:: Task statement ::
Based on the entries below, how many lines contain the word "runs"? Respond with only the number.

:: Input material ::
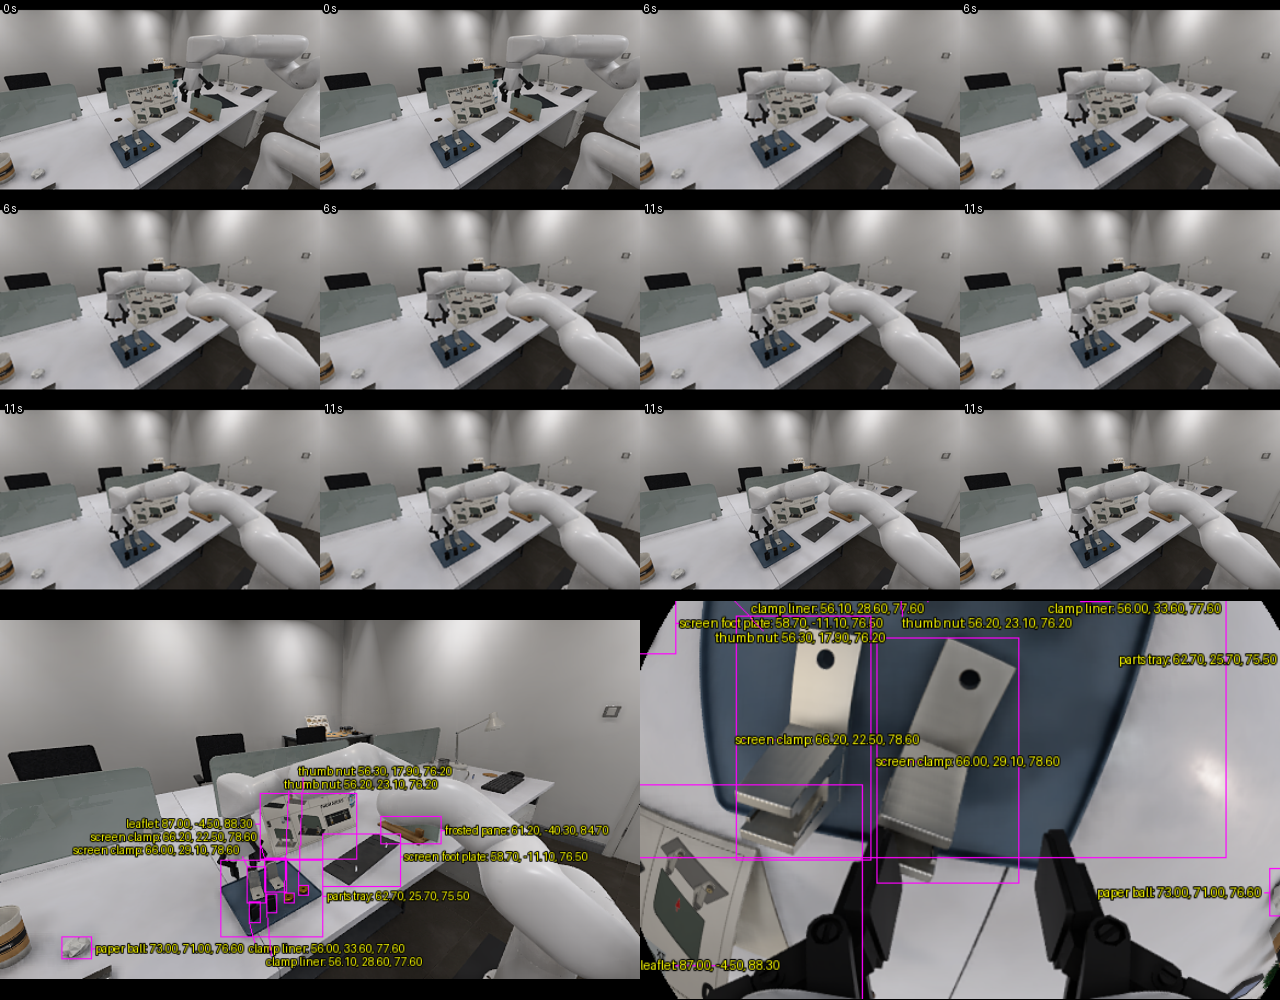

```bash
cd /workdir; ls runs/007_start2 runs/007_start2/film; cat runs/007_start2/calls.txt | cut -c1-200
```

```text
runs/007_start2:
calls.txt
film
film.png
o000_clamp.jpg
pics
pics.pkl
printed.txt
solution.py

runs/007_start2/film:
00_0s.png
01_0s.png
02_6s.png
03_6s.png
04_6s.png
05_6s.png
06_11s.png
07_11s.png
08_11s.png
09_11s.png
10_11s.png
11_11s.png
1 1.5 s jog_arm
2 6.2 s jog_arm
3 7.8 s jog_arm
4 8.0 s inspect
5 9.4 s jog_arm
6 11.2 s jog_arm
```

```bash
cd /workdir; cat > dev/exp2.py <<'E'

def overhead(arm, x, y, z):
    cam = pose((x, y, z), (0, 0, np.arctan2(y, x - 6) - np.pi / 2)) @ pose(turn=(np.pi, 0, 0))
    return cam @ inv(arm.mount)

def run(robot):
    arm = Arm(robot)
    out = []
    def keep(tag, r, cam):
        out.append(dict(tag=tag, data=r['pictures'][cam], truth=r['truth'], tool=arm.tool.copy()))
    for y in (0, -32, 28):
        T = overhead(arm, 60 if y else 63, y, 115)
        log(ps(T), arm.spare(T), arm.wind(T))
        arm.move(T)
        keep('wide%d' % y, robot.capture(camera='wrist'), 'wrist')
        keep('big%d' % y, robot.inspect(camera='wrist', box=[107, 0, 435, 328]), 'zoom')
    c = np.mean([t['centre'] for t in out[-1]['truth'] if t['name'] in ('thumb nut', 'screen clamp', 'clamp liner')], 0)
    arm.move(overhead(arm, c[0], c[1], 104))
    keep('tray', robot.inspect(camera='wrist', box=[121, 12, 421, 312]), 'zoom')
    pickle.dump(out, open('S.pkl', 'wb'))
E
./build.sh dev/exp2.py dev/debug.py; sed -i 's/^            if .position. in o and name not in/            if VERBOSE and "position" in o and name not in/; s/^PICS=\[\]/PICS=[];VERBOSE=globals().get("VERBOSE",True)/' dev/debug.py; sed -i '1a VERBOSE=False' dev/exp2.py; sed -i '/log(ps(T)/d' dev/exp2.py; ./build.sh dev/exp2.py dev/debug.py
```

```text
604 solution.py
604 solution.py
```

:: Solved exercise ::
3